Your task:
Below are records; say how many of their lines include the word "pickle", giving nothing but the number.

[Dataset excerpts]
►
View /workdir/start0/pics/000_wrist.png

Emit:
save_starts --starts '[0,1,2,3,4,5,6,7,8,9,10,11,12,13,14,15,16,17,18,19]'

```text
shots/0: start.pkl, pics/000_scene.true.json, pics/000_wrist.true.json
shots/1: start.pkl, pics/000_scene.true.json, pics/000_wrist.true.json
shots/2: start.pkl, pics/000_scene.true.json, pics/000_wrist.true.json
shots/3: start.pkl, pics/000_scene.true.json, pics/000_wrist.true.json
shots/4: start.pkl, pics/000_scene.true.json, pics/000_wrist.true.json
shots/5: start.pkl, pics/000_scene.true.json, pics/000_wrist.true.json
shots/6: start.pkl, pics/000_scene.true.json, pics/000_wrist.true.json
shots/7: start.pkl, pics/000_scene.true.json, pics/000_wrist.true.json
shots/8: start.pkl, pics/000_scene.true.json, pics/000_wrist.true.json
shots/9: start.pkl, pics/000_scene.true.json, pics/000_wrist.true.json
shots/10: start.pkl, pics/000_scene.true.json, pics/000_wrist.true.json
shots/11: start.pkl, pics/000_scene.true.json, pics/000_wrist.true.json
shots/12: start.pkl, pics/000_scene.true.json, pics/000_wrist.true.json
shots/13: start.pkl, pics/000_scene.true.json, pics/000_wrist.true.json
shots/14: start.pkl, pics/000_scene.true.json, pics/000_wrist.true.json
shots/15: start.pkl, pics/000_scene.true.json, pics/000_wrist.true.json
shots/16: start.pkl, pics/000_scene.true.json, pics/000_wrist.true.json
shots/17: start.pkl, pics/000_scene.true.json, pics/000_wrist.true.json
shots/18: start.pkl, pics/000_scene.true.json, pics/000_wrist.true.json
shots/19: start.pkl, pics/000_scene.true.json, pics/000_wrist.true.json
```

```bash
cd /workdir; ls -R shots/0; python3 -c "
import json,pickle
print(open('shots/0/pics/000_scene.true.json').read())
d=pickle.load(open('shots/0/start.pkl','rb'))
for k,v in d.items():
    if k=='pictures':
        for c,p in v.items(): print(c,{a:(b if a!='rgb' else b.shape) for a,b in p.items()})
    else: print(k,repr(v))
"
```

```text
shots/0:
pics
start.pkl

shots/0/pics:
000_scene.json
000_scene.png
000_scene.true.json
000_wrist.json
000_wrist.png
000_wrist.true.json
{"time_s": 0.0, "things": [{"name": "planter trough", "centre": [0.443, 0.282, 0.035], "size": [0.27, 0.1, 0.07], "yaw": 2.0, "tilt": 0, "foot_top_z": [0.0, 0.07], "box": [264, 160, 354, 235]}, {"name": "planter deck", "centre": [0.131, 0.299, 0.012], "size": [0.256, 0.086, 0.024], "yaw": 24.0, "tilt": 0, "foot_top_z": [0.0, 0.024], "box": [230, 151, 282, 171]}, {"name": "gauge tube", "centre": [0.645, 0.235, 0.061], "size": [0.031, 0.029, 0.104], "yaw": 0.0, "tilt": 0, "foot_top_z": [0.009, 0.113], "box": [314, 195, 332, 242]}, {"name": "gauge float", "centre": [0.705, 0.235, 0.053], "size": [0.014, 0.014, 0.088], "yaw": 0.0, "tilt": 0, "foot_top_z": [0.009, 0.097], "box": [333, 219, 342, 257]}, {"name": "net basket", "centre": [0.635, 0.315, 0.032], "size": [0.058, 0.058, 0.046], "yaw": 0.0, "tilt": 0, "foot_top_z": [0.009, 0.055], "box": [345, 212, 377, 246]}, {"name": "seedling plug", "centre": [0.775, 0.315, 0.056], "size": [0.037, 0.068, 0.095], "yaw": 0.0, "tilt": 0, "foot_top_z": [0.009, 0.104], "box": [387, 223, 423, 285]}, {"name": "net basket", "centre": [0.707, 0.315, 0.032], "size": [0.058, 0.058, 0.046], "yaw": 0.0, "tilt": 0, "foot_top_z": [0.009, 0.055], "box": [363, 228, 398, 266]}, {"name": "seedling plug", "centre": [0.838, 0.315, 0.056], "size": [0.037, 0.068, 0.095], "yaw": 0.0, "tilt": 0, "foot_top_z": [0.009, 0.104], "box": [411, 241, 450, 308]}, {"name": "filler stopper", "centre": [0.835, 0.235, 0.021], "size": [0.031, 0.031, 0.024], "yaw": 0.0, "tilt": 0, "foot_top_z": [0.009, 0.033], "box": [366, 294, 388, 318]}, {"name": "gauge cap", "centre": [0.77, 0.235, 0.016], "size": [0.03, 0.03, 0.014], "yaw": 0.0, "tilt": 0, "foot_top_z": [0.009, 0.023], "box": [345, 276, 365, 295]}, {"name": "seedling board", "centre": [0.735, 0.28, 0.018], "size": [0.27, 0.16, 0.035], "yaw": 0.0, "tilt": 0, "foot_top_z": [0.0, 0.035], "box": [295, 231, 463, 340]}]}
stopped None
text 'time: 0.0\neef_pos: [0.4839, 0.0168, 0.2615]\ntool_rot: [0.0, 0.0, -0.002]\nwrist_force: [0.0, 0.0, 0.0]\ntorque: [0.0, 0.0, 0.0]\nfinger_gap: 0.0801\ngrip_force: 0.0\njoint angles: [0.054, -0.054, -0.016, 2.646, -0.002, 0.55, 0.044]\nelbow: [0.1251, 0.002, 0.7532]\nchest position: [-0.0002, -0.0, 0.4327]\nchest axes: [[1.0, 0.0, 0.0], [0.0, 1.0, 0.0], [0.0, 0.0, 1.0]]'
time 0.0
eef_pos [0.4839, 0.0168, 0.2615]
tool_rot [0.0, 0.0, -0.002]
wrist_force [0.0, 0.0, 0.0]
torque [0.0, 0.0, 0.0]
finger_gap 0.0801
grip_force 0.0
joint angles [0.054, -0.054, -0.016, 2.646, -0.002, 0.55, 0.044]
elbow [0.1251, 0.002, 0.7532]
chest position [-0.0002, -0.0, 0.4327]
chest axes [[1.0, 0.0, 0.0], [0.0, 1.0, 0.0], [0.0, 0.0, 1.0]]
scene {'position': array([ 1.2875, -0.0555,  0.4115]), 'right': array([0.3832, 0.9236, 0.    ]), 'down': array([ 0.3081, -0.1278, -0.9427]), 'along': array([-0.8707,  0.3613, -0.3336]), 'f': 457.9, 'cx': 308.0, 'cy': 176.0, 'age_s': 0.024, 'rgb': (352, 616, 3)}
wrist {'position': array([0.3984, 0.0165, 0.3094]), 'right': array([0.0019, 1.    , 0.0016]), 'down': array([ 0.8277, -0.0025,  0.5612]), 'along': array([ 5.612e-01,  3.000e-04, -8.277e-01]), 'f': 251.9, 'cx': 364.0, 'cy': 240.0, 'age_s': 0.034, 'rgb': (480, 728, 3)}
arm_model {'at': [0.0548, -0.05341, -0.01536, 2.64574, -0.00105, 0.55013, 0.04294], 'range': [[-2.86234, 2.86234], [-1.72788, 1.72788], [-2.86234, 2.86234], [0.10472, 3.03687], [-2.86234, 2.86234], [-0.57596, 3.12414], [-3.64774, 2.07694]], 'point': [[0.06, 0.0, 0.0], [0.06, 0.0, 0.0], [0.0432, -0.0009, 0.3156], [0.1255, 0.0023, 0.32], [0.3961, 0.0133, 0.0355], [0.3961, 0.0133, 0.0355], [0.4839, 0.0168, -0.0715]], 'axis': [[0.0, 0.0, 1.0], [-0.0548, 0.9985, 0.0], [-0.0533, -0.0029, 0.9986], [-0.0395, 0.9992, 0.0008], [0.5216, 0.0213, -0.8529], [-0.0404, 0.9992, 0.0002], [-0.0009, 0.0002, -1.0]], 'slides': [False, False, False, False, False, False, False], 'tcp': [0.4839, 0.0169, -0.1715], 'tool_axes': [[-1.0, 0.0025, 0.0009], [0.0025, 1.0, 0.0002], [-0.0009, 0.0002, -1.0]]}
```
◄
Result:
2